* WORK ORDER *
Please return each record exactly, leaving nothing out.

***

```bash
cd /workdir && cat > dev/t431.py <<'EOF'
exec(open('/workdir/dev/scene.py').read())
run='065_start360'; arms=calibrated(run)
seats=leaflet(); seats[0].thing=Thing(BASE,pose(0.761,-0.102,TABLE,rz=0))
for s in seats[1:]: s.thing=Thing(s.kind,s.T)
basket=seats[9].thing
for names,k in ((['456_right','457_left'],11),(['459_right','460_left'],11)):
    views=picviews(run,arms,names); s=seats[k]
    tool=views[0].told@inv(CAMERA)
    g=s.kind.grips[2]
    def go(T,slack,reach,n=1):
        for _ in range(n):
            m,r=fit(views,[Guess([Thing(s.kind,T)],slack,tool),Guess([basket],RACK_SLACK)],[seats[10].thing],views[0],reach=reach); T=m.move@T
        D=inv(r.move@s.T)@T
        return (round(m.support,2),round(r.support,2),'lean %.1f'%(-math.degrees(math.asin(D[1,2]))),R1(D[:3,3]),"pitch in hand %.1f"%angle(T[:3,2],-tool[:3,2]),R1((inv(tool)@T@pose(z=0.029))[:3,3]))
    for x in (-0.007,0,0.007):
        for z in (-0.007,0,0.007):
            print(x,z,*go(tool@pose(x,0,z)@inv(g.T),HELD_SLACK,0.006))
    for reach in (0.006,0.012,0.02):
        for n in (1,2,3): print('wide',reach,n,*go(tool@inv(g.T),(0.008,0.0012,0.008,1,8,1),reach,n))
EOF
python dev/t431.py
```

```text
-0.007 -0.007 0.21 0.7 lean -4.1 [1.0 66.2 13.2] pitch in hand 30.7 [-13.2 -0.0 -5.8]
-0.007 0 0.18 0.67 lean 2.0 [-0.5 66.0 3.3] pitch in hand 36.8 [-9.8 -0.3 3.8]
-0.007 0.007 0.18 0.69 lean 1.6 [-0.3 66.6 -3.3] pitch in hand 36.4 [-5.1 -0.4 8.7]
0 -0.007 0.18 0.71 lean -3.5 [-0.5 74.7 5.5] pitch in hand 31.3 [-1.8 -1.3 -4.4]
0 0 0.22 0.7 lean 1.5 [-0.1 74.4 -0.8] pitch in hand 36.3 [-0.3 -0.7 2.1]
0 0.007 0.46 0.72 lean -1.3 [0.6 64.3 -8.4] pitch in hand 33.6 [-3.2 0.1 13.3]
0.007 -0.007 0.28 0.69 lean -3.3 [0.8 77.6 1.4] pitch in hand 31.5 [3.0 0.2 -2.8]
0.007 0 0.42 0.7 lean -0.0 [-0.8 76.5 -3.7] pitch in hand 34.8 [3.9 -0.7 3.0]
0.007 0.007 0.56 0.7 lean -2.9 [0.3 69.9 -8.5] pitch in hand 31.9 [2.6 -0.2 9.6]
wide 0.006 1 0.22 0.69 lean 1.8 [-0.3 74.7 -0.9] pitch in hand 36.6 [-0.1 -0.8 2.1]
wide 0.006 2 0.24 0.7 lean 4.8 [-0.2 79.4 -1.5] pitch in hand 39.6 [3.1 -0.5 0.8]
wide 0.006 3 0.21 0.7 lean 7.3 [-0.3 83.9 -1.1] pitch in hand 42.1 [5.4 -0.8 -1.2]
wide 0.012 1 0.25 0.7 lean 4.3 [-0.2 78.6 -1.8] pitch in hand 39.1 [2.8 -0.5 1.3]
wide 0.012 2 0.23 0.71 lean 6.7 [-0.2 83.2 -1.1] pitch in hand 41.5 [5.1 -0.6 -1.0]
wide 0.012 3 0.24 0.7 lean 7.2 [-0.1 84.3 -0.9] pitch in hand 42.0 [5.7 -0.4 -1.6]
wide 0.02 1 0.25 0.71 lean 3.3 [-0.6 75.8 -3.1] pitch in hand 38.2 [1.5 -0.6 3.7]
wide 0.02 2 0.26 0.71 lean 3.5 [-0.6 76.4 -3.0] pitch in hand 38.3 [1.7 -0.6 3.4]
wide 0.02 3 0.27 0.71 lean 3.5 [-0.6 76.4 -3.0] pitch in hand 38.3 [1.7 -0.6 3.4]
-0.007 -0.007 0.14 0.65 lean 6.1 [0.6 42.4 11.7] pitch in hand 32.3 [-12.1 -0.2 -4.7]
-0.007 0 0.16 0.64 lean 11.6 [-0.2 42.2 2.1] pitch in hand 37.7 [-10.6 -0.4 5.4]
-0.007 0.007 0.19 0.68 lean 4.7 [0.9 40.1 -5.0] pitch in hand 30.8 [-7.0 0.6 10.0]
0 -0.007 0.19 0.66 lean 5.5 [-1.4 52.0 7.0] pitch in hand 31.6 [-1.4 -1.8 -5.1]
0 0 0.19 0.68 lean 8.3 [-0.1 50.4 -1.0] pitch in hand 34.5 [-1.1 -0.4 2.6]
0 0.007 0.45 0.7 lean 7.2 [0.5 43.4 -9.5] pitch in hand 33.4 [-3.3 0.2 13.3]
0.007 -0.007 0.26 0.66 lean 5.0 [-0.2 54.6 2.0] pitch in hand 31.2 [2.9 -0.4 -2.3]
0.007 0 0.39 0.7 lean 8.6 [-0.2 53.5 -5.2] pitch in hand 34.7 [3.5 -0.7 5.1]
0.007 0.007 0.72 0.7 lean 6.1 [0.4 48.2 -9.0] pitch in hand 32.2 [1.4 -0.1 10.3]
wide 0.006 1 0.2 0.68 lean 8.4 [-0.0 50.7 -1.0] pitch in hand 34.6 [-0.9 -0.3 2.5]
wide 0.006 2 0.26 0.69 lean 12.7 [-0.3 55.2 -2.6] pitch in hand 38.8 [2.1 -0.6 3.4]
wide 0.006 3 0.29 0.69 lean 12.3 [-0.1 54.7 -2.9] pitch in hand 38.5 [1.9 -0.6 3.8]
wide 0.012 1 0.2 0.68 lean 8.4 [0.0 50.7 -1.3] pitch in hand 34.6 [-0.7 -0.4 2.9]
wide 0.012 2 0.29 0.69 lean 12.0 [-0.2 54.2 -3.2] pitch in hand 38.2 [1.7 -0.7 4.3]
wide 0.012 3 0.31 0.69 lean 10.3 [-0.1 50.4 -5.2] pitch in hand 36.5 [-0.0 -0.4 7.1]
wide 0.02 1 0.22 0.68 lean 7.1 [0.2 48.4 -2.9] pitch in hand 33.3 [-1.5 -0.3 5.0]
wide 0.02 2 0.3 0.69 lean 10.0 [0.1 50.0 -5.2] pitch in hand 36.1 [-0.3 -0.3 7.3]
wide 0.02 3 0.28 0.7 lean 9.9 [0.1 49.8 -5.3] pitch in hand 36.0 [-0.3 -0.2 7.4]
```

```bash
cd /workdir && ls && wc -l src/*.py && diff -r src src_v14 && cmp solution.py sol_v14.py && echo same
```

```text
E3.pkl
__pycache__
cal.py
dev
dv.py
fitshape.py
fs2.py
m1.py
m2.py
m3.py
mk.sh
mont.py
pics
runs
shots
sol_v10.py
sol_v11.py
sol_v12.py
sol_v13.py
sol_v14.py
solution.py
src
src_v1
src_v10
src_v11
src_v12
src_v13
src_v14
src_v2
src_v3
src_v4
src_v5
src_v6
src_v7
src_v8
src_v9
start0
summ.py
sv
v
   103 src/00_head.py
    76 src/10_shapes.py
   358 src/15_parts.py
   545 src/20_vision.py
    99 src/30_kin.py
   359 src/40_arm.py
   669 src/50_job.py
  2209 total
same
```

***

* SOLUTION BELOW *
```bash
cd /workdir && cat > dev/t431.py <<'EOF'
exec(open('/workdir/dev/scene.py').read())
run='065_start360'; arms=calibrated(run)
seats=leaflet(); seats[0].thing=Thing(BASE,pose(0.761,-0.102,TABLE,rz=0))
for s in seats[1:]: s.thing=Thing(s.kind,s.T)
basket=seats[9].thing
for names,k in ((['456_right','457_left'],11),(['459_right','460_left'],11)):
    views=picviews(run,arms,names); s=seats[k]
    tool=views[0].told@inv(CAMERA)
    g=s.kind.grips[2]
    def go(T,slack,reach,n=1):
        for _ in range(n):
            m,r=fit(views,[Guess([Thing(s.kind,T)],slack,tool),Guess([basket],RACK_SLACK)],[seats[10].thing],views[0],reach=reach); T=m.move@T
        D=inv(r.move@s.T)@T
        return (round(m.support,2),round(r.support,2),'lean %.1f'%(-math.degrees(math.asin(D[1,2]))),R1(D[:3,3]),"pitch in hand %.1f"%angle(T[:3,2],-tool[:3,2]),R1((inv(tool)@T@pose(z=0.029))[:3,3]))
    for x in (-0.007,0,0.007):
        for z in (-0.007,0,0.007):
            print(x,z,*go(tool@pose(x,0,z)@inv(g.T),HELD_SLACK,0.006))
    for reach in (0.006,0.012,0.02):
        for n in (1,2,3): print('wide',reach,n,*go(tool@inv(g.T),(0.008,0.0012,0.008,1,8,1),reach,n))
EOF
python dev/t431.py
```

```text
-0.007 -0.007 0.21 0.7 lean -4.1 [1.0 66.2 13.2] pitch in hand 30.7 [-13.2 -0.0 -5.8]
-0.007 0 0.18 0.67 lean 2.0 [-0.5 66.0 3.3] pitch in hand 36.8 [-9.8 -0.3 3.8]
-0.007 0.007 0.18 0.69 lean 1.6 [-0.3 66.6 -3.3] pitch in hand 36.4 [-5.1 -0.4 8.7]
0 -0.007 0.18 0.71 lean -3.5 [-0.5 74.7 5.5] pitch in hand 31.3 [-1.8 -1.3 -4.4]
0 0 0.22 0.7 lean 1.5 [-0.1 74.4 -0.8] pitch in hand 36.3 [-0.3 -0.7 2.1]
0 0.007 0.46 0.72 lean -1.3 [0.6 64.3 -8.4] pitch in hand 33.6 [-3.2 0.1 13.3]
0.007 -0.007 0.28 0.69 lean -3.3 [0.8 77.6 1.4] pitch in hand 31.5 [3.0 0.2 -2.8]
0.007 0 0.42 0.7 lean -0.0 [-0.8 76.5 -3.7] pitch in hand 34.8 [3.9 -0.7 3.0]
0.007 0.007 0.56 0.7 lean -2.9 [0.3 69.9 -8.5] pitch in hand 31.9 [2.6 -0.2 9.6]
wide 0.006 1 0.22 0.69 lean 1.8 [-0.3 74.7 -0.9] pitch in hand 36.6 [-0.1 -0.8 2.1]
wide 0.006 2 0.24 0.7 lean 4.8 [-0.2 79.4 -1.5] pitch in hand 39.6 [3.1 -0.5 0.8]
wide 0.006 3 0.21 0.7 lean 7.3 [-0.3 83.9 -1.1] pitch in hand 42.1 [5.4 -0.8 -1.2]
wide 0.012 1 0.25 0.7 lean 4.3 [-0.2 78.6 -1.8] pitch in hand 39.1 [2.8 -0.5 1.3]
wide 0.012 2 0.23 0.71 lean 6.7 [-0.2 83.2 -1.1] pitch in hand 41.5 [5.1 -0.6 -1.0]
wide 0.012 3 0.24 0.7 lean 7.2 [-0.1 84.3 -0.9] pitch in hand 42.0 [5.7 -0.4 -1.6]
wide 0.02 1 0.25 0.71 lean 3.3 [-0.6 75.8 -3.1] pitch in hand 38.2 [1.5 -0.6 3.7]
wide 0.02 2 0.26 0.71 lean 3.5 [-0.6 76.4 -3.0] pitch in hand 38.3 [1.7 -0.6 3.4]
wide 0.02 3 0.27 0.71 lean 3.5 [-0.6 76.4 -3.0] pitch in hand 38.3 [1.7 -0.6 3.4]
-0.007 -0.007 0.14 0.65 lean 6.1 [0.6 42.4 11.7] pitch in hand 32.3 [-12.1 -0.2 -4.7]
-0.007 0 0.16 0.64 lean 11.6 [-0.2 42.2 2.1] pitch in hand 37.7 [-10.6 -0.4 5.4]
-0.007 0.007 0.19 0.68 lean 4.7 [0.9 40.1 -5.0] pitch in hand 30.8 [-7.0 0.6 10.0]
0 -0.007 0.19 0.66 lean 5.5 [-1.4 52.0 7.0] pitch in hand 31.6 [-1.4 -1.8 -5.1]
0 0 0.19 0.68 lean 8.3 [-0.1 50.4 -1.0] pitch in hand 34.5 [-1.1 -0.4 2.6]
0 0.007 0.45 0.7 lean 7.2 [0.5 43.4 -9.5] pitch in hand 33.4 [-3.3 0.2 13.3]
0.007 -0.007 0.26 0.66 lean 5.0 [-0.2 54.6 2.0] pitch in hand 31.2 [2.9 -0.4 -2.3]
0.007 0 0.39 0.7 lean 8.6 [-0.2 53.5 -5.2] pitch in hand 34.7 [3.5 -0.7 5.1]
0.007 0.007 0.72 0.7 lean 6.1 [0.4 48.2 -9.0] pitch in hand 32.2 [1.4 -0.1 10.3]
wide 0.006 1 0.2 0.68 lean 8.4 [-0.0 50.7 -1.0] pitch in hand 34.6 [-0.9 -0.3 2.5]
wide 0.006 2 0.26 0.69 lean 12.7 [-0.3 55.2 -2.6] pitch in hand 38.8 [2.1 -0.6 3.4]
wide 0.006 3 0.29 0.69 lean 12.3 [-0.1 54.7 -2.9] pitch in hand 38.5 [1.9 -0.6 3.8]
wide 0.012 1 0.2 0.68 lean 8.4 [0.0 50.7 -1.3] pitch in hand 34.6 [-0.7 -0.4 2.9]
wide 0.012 2 0.29 0.69 lean 12.0 [-0.2 54.2 -3.2] pitch in hand 38.2 [1.7 -0.7 4.3]
wide 0.012 3 0.31 0.69 lean 10.3 [-0.1 50.4 -5.2] pitch in hand 36.5 [-0.0 -0.4 7.1]
wide 0.02 1 0.22 0.68 lean 7.1 [0.2 48.4 -2.9] pitch in hand 33.3 [-1.5 -0.3 5.0]
wide 0.02 2 0.3 0.69 lean 10.0 [0.1 50.0 -5.2] pitch in hand 36.1 [-0.3 -0.3 7.3]
wide 0.02 3 0.28 0.7 lean 9.9 [0.1 49.8 -5.3] pitch in hand 36.0 [-0.3 -0.2 7.4]
```

```bash
cd /workdir && ls && wc -l src/*.py && diff -r src src_v14 && cmp solution.py sol_v14.py && echo same
```

```text
E3.pkl
__pycache__
cal.py
dev
dv.py
fitshape.py
fs2.py
m1.py
m2.py
m3.py
mk.sh
mont.py
pics
runs
shots
sol_v10.py
sol_v11.py
sol_v12.py
sol_v13.py
sol_v14.py
solution.py
src
src_v1
src_v10
src_v11
src_v12
src_v13
src_v14
src_v2
src_v3
src_v4
src_v5
src_v6
src_v7
src_v8
src_v9
start0
summ.py
sv
v
   103 src/00_head.py
    76 src/10_shapes.py
   358 src/15_parts.py
   545 src/20_vision.py
    99 src/30_kin.py
   359 src/40_arm.py
   669 src/50_job.py
  2209 total
same
```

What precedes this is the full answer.